Razionale Congresso

La cardiopatia ischemica rappresenta tuttora la causa di morte più frequente nel mondo occidentale. Lo scenario della malattia, a causa delle misure di prevenzione e dell’avanzamento delle cure, è tuttavia sostanzialmente variato, registrandosi oggi la maggioranza degli eventi (fatali e non-fatali) nelle fasce d’età più avanzata.

Il trattamento delle manifestazioni acute della cardiopatia ischemica, diretto ad antagonizzare farmacologicamente o meccanicamente le conseguenze della trombosi coronarica, ha raggiunto elevata efficacia così da portare ad una significativa riduzione della mortalità. Ciò anche grazie agli sforzi che sono stati fatti e che si stanno tuttora facendo riguardo la possibilità di identificare sempre più precisamente e rapidamente i soggetti che hanno infarto miocardico in atto tra coloro che potrebbero averlo perché allertano il sistema dell’urgenza a fronte di sintomi sospetti.
Tuttavia, proprio il cambiamento dell’approccio diagnostico e terapeutico alla fase acuta della malattia ne ha messo in discussione la patogenesi invariabilmente trombotica. Talora l’infarto miocardico infatti si manifesta in assenza di lesioni ostruttive coronariche visibili alla coronarografia, ma non per questo la prognosi a lungo termine è benigna. Restano inoltre aperti numerosi quesiti circa il trattamento ottimale dei pazienti più “difficili”, come ad esempio quelli che necessitano di concomitante terapia anticoagulante orale a causa della presenza o della comparsa di fibrillazione atriale. Proprio la miglior comprensione dei meccanismi patologici comuni a fibrillazione atriale e malattia coronarica sta rendendo possibile un nuovo approccio terapeutico a lungo termine delle patologie aterotrombotiche.

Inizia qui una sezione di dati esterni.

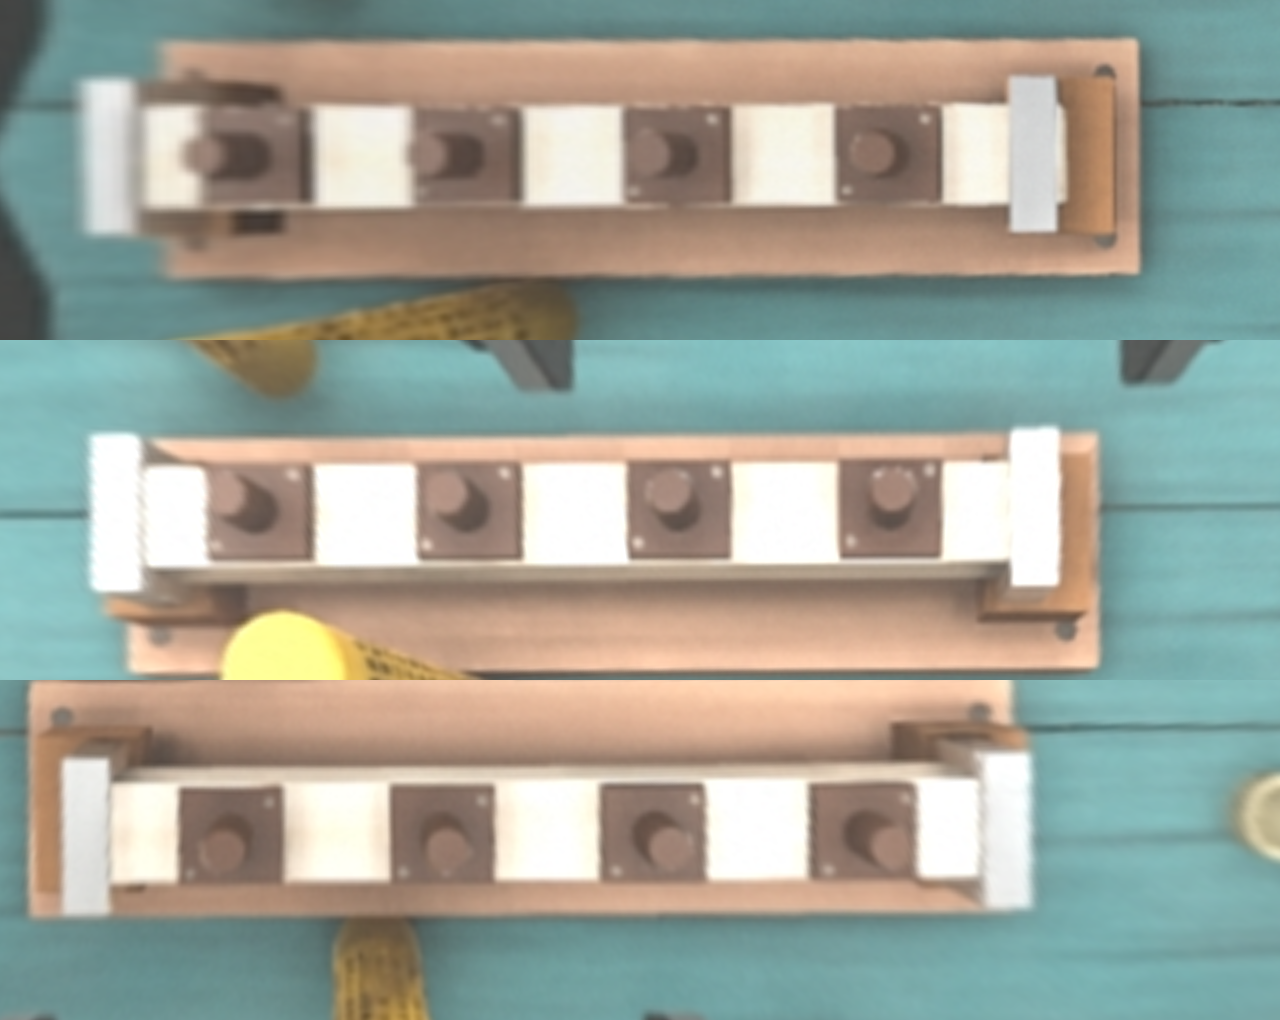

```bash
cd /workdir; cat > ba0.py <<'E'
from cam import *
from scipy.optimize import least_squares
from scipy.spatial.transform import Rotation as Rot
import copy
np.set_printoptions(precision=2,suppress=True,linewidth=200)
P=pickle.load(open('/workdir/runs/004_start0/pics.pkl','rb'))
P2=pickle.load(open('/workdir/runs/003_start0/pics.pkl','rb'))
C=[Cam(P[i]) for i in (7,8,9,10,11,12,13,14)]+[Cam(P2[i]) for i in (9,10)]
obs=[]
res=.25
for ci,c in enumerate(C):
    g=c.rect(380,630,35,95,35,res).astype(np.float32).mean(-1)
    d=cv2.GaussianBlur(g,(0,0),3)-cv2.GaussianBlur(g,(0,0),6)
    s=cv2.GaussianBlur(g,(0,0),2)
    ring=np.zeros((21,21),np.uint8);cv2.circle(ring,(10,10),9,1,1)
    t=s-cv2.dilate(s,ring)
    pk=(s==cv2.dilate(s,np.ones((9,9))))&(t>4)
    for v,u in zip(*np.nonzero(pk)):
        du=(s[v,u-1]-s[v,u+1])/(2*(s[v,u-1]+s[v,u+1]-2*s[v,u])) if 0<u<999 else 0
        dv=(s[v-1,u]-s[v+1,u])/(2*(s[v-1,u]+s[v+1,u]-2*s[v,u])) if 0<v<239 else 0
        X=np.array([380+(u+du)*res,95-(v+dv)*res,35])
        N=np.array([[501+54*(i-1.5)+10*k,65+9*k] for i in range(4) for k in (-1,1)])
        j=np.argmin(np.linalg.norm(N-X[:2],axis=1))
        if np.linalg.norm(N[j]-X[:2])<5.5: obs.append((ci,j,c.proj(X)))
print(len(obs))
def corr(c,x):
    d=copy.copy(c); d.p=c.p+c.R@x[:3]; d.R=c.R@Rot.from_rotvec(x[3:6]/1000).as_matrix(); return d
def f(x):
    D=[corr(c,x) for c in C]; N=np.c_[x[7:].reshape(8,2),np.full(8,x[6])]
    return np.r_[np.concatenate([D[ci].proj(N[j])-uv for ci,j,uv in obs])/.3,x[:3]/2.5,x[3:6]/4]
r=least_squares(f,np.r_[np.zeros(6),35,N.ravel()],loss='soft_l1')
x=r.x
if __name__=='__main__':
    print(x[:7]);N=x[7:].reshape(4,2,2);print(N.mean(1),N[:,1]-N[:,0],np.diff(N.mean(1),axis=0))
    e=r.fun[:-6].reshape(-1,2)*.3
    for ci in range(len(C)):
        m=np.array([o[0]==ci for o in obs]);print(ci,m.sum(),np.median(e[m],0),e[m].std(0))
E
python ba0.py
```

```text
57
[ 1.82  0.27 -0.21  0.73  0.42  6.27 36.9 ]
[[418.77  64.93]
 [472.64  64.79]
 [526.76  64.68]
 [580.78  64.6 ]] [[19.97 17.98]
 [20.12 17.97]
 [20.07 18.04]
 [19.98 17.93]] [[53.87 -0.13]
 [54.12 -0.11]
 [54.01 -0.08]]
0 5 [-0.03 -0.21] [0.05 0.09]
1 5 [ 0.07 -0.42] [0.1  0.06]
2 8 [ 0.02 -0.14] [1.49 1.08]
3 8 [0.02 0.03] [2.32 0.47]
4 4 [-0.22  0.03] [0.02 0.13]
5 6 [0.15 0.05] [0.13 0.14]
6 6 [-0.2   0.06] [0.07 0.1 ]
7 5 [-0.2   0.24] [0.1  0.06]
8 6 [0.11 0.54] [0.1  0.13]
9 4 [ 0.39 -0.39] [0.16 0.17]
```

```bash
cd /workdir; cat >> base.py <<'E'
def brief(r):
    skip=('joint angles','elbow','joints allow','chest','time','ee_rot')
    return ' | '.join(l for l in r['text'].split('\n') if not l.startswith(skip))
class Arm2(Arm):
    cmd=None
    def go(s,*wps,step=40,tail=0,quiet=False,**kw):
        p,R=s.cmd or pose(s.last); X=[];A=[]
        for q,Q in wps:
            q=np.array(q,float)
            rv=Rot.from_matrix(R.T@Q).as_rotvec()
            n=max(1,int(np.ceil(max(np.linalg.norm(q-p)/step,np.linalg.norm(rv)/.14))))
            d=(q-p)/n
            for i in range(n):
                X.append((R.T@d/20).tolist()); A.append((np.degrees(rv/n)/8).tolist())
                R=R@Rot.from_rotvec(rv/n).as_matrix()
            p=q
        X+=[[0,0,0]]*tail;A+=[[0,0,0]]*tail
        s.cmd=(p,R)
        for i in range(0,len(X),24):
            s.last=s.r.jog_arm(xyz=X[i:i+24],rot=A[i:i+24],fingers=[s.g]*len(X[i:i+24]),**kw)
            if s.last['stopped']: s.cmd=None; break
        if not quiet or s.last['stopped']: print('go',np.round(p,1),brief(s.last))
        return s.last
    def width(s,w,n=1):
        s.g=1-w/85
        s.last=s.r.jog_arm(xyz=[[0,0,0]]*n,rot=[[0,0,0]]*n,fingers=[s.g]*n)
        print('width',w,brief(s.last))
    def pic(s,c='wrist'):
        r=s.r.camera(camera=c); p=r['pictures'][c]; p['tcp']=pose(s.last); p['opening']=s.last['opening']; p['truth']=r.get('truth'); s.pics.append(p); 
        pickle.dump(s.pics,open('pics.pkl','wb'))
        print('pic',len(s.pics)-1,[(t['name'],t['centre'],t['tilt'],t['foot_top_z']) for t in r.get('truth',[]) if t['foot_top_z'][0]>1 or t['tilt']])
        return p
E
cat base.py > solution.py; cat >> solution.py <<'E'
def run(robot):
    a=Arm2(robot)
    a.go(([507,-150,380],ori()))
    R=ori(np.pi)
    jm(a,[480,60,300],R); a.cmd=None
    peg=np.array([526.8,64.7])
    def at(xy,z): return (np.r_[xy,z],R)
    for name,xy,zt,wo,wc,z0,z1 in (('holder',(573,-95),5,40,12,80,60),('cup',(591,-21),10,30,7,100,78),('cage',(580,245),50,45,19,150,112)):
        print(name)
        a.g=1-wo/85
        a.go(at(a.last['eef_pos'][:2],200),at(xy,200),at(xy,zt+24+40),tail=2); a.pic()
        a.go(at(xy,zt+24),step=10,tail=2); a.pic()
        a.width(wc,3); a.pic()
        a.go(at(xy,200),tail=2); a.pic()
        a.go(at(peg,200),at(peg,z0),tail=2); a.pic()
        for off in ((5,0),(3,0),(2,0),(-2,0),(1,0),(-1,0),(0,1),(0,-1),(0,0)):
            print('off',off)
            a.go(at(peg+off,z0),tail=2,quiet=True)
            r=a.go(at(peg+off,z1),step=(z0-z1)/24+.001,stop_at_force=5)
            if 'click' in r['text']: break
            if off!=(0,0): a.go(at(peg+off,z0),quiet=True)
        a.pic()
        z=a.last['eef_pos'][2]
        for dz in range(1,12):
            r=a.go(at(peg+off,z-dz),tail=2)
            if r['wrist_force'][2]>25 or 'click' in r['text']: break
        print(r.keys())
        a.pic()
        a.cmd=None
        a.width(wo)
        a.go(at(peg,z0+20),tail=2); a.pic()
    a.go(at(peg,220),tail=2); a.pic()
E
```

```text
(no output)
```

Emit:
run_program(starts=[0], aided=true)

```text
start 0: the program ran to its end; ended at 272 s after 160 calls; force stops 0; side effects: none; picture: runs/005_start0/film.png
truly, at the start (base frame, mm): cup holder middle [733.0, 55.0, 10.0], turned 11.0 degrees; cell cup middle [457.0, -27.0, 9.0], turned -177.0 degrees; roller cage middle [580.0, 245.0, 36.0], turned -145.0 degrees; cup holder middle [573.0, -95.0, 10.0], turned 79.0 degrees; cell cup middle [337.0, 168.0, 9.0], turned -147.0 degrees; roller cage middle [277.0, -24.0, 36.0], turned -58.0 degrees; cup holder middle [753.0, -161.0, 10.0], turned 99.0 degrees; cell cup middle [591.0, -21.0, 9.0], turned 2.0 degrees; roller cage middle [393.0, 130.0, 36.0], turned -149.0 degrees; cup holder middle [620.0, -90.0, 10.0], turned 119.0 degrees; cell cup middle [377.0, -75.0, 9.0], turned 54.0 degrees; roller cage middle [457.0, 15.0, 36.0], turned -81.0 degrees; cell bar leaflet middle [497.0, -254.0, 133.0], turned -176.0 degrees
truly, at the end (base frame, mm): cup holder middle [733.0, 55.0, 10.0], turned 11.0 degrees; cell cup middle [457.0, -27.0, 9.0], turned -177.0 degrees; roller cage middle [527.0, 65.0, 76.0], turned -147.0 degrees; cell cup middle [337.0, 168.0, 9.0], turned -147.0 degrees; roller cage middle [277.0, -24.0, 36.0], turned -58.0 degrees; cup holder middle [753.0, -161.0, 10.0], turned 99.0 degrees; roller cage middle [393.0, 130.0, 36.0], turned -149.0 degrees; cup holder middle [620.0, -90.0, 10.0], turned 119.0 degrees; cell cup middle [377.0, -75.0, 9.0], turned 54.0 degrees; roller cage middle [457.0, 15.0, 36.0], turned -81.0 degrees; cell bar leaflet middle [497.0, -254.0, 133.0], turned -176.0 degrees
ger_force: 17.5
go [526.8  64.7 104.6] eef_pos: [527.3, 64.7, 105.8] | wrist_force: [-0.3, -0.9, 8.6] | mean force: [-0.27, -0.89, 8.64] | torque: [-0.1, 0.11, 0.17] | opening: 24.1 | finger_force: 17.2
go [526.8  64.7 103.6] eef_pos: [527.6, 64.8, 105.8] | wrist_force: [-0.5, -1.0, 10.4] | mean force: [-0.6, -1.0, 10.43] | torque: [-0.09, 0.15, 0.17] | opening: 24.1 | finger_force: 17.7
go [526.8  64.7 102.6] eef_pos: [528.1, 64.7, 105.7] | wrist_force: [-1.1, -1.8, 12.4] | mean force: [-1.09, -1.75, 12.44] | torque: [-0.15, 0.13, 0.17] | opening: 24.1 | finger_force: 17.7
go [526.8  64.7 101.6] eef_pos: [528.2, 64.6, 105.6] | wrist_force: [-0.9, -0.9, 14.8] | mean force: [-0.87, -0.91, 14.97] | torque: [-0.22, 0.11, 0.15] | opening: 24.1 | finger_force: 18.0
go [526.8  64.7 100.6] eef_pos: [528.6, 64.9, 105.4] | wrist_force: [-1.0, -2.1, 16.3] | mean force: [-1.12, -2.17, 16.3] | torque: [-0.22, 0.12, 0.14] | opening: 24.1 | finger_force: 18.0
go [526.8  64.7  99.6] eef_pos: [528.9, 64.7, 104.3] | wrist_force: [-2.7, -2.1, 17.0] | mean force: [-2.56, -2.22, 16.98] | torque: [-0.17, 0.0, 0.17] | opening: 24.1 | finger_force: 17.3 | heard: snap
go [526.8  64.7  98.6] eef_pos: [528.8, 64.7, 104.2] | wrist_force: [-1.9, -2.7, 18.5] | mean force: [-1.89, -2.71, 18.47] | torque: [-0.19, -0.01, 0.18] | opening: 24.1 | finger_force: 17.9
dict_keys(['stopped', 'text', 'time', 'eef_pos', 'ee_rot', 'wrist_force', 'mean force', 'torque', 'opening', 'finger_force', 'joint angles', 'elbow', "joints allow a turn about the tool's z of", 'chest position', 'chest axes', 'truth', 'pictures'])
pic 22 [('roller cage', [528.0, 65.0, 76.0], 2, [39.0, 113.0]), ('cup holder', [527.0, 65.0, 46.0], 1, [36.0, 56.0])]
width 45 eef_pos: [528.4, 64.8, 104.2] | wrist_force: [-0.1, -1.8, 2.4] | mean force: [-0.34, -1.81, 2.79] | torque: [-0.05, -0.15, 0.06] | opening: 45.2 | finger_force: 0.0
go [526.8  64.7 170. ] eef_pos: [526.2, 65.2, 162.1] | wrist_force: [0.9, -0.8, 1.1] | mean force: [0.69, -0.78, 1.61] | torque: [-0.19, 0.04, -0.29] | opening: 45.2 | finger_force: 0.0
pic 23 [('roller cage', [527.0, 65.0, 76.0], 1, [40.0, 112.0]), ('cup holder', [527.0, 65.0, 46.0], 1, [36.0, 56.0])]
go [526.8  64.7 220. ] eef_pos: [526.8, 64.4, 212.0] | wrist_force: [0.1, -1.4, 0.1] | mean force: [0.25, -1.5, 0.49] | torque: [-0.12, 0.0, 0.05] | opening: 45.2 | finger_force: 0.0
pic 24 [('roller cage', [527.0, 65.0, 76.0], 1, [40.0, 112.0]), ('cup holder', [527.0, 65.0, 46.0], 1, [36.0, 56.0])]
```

Al tempo stesso si stanno facendo importanti progressi riguardanti il trattamento ottimale di alcuni sotto-gruppi di pazienti con cardiopatia ischemica, soprattutto quelli che hanno manifestazioni stabili della malattia e quelli che al contrario giungono in ospedale nelle condizioni più drammatiche, ovvero in stato di shock cardiogeno. Nei primi l’approccio di cura più vantaggioso, ovvero farmacologico o basato prevalentemente sulla rivascolarizzazione coronarica, (percutanea o chirurgica), è ancora oggetto di accesa discussione. Nei secondi la linea di trattamento più efficace al fine di salvarne la vita si sta progressivamente delineando grazie nuovi approcci di rivascolarizzazione coronarica e di assistenza al circolo.
Infine l’approccio di cura a lungo termine dei pazienti reduci dalle dall’evento ischemico acuto e di quelli ormai giunti alla fase di stabilità, ovvero di cronicità della malattia sta subendo profondi cambiamenti. Per raggiungere i migliori esiti a distanza è centrale ridurre il più possibile i livelli di colesterolo LDL e contrastare la tendenza alle ricadute attraverso combinazioni di farmaci antitrombotici a bassa dose. È però necessario considerare sempre più un approccio olistico al paziente, che faccia degli interventi rivolti alla salute globalmente intesa un momento importante di miglioramento dell’intervento medico.
L’incontro intende ripercorrere gli elementi di riflessione prima di portarti. Ciò al fine di stimolare la discussione tra esperti del settore e i partecipanti, nel convincimento che l’implementazione di ragionamenti condivisi sia fondamentale per un corretto approccio terapeutico ed una rigorosa allocazione di risorse sanitarie necessarie alla cura di quella che resta la principale causa di morte nel mondo occidentale.